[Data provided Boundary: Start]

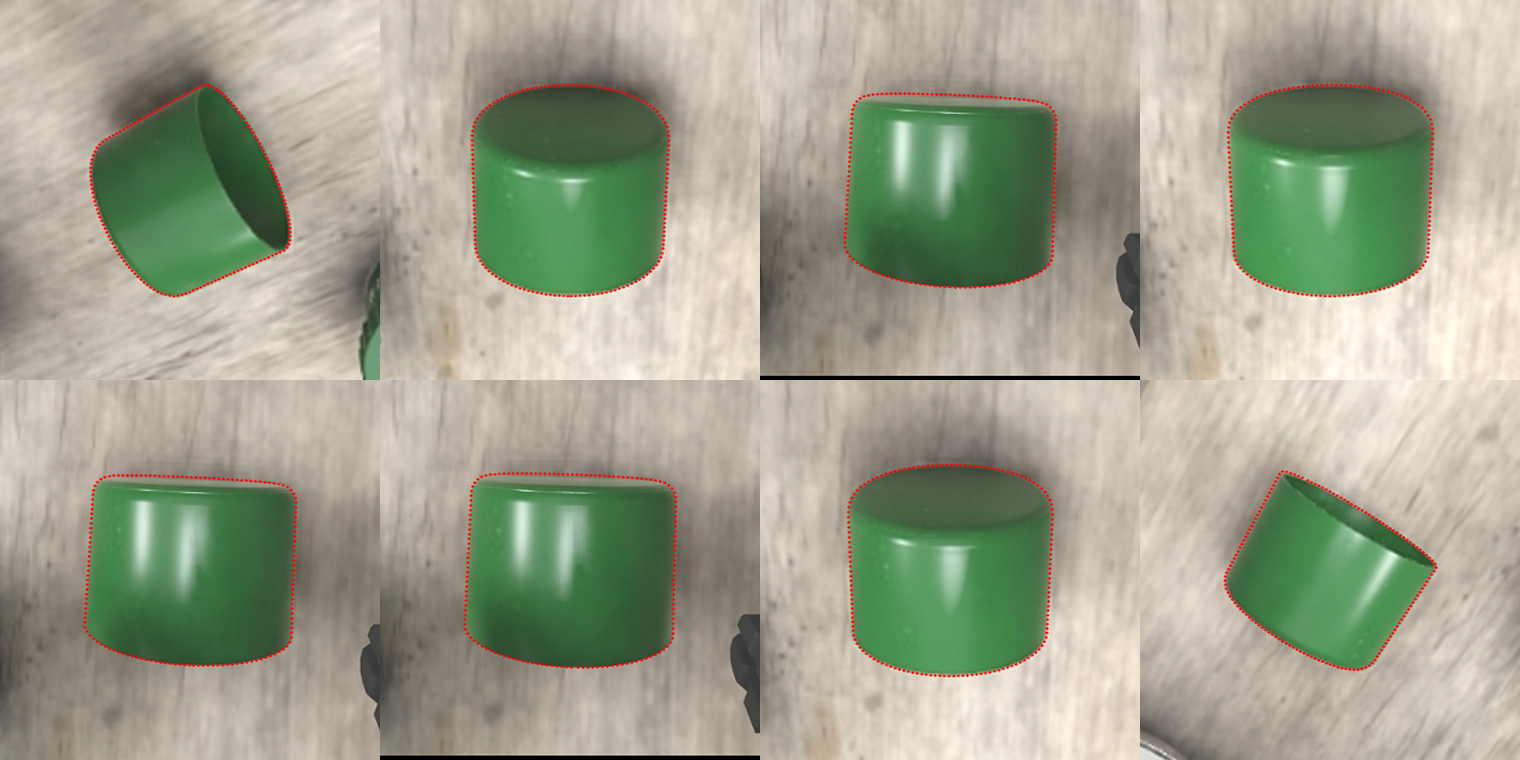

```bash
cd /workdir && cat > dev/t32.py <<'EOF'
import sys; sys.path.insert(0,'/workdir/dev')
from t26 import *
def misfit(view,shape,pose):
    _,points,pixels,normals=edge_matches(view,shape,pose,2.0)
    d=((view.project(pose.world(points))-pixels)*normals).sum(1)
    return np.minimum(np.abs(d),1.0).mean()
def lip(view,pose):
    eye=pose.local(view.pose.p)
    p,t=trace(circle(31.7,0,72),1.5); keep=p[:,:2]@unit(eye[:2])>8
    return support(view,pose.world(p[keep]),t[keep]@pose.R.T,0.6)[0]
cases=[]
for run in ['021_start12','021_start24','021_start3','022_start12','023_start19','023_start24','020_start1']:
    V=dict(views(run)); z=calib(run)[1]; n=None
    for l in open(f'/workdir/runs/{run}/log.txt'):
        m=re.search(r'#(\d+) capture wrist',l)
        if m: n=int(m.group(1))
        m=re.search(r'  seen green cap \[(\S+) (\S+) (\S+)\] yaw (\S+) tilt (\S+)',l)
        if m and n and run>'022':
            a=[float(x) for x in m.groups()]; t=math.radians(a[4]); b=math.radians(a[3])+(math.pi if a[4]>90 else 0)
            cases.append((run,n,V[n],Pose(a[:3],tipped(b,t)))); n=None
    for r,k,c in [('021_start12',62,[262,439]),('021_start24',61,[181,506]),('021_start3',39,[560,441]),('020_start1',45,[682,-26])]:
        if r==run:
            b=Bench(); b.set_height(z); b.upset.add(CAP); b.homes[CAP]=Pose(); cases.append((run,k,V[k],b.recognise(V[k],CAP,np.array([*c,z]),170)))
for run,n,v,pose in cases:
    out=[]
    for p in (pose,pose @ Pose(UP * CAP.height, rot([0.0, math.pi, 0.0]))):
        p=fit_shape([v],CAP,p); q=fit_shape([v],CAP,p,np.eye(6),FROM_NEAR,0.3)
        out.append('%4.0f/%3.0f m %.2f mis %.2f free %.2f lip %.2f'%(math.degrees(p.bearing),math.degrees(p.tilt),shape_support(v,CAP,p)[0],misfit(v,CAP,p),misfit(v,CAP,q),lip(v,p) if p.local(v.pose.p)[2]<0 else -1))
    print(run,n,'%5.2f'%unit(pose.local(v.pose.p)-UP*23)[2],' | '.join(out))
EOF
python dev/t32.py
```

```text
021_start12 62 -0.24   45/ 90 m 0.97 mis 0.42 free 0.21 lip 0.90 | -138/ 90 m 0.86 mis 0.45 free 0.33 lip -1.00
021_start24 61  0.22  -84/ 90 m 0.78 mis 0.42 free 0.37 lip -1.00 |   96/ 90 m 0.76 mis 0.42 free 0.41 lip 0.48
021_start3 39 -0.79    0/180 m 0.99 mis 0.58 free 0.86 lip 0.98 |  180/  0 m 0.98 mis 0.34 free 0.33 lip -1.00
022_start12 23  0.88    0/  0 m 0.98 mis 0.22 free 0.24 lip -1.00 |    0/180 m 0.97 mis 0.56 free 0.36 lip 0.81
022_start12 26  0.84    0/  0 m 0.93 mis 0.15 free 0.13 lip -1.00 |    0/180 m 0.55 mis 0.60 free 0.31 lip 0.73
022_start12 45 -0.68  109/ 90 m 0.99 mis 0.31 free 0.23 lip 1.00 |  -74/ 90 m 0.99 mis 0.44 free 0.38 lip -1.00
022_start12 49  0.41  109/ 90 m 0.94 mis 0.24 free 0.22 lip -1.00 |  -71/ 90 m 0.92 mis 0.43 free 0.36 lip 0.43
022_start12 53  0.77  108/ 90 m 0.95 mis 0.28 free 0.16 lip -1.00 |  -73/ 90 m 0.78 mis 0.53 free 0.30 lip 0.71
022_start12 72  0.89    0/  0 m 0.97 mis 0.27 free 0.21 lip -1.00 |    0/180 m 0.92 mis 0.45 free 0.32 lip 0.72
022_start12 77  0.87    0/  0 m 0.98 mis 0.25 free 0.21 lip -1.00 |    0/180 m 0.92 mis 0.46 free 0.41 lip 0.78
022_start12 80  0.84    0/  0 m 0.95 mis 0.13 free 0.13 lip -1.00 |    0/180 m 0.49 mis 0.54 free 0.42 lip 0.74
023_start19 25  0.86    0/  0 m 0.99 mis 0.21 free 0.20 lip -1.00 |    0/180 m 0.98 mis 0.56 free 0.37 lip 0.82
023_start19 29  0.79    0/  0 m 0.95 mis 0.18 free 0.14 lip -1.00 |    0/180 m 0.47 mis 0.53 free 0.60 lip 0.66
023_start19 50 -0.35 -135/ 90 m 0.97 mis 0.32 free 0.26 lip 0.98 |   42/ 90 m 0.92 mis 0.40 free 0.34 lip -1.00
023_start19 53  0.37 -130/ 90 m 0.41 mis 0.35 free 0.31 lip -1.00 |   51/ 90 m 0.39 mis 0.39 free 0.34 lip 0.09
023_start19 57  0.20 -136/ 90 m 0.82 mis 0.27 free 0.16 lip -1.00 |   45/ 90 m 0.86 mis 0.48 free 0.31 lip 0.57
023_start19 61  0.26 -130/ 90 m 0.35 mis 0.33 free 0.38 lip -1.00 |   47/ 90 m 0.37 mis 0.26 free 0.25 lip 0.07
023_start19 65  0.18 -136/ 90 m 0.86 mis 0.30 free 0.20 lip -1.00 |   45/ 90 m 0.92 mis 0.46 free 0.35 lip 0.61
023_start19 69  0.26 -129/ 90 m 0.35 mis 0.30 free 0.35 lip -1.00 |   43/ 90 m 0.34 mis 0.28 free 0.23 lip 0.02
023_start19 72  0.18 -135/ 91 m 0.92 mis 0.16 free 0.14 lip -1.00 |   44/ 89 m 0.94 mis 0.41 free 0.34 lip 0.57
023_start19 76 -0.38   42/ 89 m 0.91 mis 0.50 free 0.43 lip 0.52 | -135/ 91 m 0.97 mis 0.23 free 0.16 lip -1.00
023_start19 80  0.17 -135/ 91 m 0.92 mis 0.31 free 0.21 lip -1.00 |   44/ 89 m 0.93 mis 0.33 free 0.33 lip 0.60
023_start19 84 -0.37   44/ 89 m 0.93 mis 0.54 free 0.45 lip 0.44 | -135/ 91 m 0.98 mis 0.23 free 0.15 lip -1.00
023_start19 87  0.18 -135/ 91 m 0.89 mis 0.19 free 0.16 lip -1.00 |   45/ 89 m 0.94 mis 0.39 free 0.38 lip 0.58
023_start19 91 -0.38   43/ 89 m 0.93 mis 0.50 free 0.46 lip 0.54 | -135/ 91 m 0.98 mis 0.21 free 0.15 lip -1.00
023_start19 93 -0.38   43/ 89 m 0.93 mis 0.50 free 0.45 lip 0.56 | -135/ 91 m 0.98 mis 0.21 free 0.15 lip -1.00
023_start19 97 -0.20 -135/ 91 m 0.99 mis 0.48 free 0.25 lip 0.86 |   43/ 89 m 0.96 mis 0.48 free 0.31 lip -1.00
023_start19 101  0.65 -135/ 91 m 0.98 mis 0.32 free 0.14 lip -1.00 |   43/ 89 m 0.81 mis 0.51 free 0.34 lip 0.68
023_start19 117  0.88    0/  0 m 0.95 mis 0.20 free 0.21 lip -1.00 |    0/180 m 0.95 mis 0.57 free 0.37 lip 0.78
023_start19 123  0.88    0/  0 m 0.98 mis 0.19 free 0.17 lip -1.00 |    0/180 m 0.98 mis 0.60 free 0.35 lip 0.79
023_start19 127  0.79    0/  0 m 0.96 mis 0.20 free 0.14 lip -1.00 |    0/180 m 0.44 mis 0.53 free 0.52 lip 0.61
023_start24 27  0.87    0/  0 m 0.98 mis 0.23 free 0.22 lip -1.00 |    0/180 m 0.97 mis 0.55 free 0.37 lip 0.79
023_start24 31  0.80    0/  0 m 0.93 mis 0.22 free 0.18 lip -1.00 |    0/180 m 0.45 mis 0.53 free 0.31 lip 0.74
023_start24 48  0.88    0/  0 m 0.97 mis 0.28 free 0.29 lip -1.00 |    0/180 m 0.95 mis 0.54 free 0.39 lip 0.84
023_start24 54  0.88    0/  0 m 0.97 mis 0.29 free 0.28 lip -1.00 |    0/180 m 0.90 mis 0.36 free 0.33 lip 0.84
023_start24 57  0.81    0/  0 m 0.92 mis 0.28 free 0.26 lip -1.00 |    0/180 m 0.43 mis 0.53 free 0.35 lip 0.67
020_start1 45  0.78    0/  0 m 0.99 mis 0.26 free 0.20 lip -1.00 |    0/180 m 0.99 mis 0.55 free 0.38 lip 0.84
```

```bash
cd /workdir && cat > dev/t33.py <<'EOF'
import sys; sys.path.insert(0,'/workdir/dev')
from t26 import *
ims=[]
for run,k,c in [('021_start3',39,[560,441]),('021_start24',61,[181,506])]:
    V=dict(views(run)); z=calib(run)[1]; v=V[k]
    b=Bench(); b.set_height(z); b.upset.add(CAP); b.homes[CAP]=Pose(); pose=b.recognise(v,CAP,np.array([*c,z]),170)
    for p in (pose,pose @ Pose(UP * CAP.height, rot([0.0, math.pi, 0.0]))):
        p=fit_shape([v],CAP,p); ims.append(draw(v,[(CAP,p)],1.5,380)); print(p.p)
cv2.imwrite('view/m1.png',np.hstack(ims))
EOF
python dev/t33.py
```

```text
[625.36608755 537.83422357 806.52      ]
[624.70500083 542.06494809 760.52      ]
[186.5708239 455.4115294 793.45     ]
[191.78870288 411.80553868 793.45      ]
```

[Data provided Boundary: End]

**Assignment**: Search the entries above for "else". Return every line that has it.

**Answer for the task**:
            a=[float(x) for x in m.groups()]; t=math.radians(a[4]); b=math.radians(a[3])+(math.pi if a[4]>90 else 0)
        out.append('%4.0f/%3.0f m %.2f mis %.2f free %.2f lip %.2f'%(math.degrees(p.bearing),math.degrees(p.tilt),shape_support(v,CAP,p)[0],misfit(v,CAP,p),misfit(v,CAP,q),lip(v,p) if p.local(v.pose.p)[2]<0 else -1))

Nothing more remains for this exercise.